Santé
ANALYSE GENERALE
Auteur(s) : Par Lukas Muller-Pillet
Une thèse de fin d’exercice soutenue en 2024 a étudié pour la première fois le rapport des étudiants vétérinaires à l’alcool. Fondée sur près de 800 réponses, elle relève notamment un besoin d’information et de prévention sur le sujet exprimé par les élèves.
La consommation d’alcool dans le milieu des écoles vétérinaires est un sujet souvent évoqué, parfois sur le ton de l’humour, parfois sous forme de critique. Cependant, aucune étude n’avait véritablement exploré cette question au sein de ces établissements. Face à ce manque d’informations concrètes, une thèse de fin d’exercice1 soutenue en 2024 s’est penchée sur le sujet. Son but ? Évaluer objectivement la place de l’alcool au sein de différentes écoles vétérinaires, en France et à l’international. Pour ce faire, un questionnaire a été diffusé auprès des étudiants de plusieurs établissements francophones. L’objectif était double : établir un état des lieux des habitudes de consommation et proposer un outil d’introspection et de sensibilisation sur le sujet. Le formulaire s’articulait autour de cinq axes : le profil des répondants tout en respectant leur anonymat, la consommation d’alcool (évaluée avec une adaptation de l’Alcohol Use Disorder Identification Test ou Audit2), les habitudes de consommation, la perception des étudiants sur leur usage et, enfin, l’impact du questionnaire sur leur vision de l’alcool.

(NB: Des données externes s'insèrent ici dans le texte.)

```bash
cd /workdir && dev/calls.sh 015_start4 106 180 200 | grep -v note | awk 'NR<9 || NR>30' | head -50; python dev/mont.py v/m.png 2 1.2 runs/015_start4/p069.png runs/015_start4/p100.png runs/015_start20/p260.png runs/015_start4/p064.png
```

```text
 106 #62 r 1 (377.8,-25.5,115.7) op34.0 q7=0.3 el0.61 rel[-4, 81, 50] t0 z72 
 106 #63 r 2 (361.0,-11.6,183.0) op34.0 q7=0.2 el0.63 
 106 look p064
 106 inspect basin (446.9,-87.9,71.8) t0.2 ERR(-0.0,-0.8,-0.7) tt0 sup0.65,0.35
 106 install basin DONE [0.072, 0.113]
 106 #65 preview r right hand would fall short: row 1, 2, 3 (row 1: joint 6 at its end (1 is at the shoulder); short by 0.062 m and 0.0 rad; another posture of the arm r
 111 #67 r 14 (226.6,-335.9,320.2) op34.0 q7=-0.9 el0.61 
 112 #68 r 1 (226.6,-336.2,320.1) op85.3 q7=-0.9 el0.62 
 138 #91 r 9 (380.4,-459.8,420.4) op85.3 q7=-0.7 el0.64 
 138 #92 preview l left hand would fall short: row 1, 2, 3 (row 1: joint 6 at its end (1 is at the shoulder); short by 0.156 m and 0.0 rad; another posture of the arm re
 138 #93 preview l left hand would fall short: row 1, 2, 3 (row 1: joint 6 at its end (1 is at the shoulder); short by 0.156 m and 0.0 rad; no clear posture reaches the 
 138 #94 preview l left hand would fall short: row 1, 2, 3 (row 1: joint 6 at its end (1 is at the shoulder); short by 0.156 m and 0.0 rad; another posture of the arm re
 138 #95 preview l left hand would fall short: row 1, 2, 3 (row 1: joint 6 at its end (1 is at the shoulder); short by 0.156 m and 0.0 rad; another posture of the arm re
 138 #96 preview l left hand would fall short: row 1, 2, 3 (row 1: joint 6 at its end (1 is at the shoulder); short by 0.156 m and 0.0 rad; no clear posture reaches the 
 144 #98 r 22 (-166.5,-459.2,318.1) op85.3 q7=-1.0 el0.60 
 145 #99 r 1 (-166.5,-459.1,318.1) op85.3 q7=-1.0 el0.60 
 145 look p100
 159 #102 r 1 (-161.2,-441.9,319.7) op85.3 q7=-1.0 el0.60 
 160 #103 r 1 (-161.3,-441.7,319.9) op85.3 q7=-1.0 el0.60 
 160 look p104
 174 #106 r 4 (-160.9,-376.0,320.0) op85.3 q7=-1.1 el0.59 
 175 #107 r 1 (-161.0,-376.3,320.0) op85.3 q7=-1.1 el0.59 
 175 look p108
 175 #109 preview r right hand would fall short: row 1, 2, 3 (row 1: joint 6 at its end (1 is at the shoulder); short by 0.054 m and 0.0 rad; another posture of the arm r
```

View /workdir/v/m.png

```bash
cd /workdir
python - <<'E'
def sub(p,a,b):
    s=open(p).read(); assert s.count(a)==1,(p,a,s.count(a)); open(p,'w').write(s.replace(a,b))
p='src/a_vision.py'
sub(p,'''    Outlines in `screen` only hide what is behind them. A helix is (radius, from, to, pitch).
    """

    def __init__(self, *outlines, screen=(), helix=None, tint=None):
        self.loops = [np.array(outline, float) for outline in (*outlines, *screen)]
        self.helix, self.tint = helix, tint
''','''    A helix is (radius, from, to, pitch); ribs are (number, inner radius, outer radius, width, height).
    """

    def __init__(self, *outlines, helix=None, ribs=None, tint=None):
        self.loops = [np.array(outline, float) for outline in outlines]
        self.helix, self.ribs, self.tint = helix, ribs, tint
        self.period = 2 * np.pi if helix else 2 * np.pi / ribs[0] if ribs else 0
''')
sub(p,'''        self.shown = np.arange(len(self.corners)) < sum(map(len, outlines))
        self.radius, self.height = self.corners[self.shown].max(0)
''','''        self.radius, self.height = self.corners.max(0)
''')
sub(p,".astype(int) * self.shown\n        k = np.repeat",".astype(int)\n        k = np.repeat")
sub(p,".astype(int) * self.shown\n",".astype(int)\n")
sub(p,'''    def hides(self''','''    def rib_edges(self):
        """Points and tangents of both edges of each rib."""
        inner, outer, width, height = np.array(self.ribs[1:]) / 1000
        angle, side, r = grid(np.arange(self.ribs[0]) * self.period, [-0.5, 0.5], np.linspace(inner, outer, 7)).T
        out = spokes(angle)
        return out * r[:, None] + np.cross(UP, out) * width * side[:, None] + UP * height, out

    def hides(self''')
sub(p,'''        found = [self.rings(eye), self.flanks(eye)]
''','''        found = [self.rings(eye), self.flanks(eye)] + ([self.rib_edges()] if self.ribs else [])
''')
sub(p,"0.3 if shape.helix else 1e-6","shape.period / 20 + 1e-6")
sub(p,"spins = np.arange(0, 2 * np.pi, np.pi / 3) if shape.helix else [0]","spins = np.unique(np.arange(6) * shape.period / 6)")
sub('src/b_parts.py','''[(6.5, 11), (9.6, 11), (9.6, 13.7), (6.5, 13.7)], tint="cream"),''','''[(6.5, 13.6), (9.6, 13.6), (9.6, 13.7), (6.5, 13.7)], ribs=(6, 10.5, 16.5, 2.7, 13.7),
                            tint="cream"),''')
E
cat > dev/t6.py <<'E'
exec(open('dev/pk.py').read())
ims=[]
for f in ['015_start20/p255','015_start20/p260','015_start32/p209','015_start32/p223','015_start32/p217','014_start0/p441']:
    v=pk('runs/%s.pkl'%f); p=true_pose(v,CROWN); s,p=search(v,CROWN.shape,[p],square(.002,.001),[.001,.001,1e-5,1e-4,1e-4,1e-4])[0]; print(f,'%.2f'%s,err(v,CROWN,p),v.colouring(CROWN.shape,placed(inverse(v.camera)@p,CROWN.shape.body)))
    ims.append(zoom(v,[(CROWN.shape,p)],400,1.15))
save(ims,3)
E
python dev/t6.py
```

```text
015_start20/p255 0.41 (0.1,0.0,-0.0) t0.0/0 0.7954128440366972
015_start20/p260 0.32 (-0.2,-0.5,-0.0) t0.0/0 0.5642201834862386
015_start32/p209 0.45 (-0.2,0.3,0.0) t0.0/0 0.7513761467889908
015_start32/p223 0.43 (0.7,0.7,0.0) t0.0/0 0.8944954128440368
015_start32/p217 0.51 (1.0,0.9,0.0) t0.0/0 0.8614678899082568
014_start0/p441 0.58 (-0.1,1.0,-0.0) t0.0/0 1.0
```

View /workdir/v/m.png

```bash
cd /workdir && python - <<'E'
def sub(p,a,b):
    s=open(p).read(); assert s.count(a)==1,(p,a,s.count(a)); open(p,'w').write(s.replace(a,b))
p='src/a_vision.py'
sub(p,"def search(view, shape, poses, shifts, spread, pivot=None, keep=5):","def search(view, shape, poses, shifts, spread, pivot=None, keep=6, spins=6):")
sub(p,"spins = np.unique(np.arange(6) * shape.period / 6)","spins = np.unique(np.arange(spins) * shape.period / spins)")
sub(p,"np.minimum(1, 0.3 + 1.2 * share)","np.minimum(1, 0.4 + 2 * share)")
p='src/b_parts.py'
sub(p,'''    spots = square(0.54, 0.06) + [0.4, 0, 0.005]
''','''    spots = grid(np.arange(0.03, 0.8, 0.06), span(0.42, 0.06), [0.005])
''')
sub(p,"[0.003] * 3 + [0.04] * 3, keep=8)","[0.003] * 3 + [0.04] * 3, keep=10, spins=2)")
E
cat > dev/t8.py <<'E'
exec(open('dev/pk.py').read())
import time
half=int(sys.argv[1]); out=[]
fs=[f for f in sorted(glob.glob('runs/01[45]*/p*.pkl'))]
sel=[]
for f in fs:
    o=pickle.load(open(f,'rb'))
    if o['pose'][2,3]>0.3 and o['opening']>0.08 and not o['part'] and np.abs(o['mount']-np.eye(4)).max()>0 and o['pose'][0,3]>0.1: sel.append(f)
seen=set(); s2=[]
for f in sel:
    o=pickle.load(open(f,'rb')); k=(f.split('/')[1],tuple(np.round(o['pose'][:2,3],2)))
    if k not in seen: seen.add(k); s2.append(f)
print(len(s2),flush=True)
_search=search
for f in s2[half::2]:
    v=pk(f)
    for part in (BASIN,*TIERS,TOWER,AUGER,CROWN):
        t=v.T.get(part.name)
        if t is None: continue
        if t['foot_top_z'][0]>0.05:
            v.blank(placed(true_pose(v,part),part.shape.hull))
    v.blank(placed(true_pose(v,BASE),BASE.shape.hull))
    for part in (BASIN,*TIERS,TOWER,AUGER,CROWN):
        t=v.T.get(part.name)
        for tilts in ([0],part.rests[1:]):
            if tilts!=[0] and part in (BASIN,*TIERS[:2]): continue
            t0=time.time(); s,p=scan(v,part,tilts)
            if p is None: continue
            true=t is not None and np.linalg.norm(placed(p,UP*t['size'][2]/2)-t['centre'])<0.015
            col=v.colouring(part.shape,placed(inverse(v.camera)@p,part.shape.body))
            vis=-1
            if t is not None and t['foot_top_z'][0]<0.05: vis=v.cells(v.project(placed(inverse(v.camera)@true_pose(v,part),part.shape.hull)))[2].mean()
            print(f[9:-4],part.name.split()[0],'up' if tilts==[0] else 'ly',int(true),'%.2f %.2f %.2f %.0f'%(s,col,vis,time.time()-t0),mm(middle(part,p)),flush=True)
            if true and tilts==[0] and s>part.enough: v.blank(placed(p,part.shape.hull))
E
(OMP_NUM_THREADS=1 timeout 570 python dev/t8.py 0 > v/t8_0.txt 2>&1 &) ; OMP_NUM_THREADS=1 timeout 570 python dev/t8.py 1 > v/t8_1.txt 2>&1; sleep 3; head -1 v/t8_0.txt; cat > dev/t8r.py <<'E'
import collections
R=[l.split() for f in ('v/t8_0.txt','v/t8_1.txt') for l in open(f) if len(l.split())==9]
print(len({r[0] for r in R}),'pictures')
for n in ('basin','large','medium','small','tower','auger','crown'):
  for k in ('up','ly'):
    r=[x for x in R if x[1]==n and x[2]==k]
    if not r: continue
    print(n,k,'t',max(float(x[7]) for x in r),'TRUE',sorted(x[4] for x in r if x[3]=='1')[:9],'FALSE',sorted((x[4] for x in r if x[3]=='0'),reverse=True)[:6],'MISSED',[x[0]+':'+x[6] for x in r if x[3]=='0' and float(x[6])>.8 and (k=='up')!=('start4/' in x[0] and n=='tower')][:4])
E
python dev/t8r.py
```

Bien que l’échantillon ne soit pas représentatif de l’ensemble de la population étudiante vétérinaire, il comprend 782 réponses ce qui permet d’obtenir des premiers éléments d’information sur certaines habitudes de consommation et la perception du sujet. Les résultats dévoilent une idée de la réalité de la consommation d’alcool chez environ 20 % des étudiants présents dans les écoles analysées. L’échantillon inclut des élèves des quatre établissements français publics ainsi que ceux de Cluj-Napoca (Roumanie) et de Sainte-Hyacinthe (Canada).
Un usage (trop) important ?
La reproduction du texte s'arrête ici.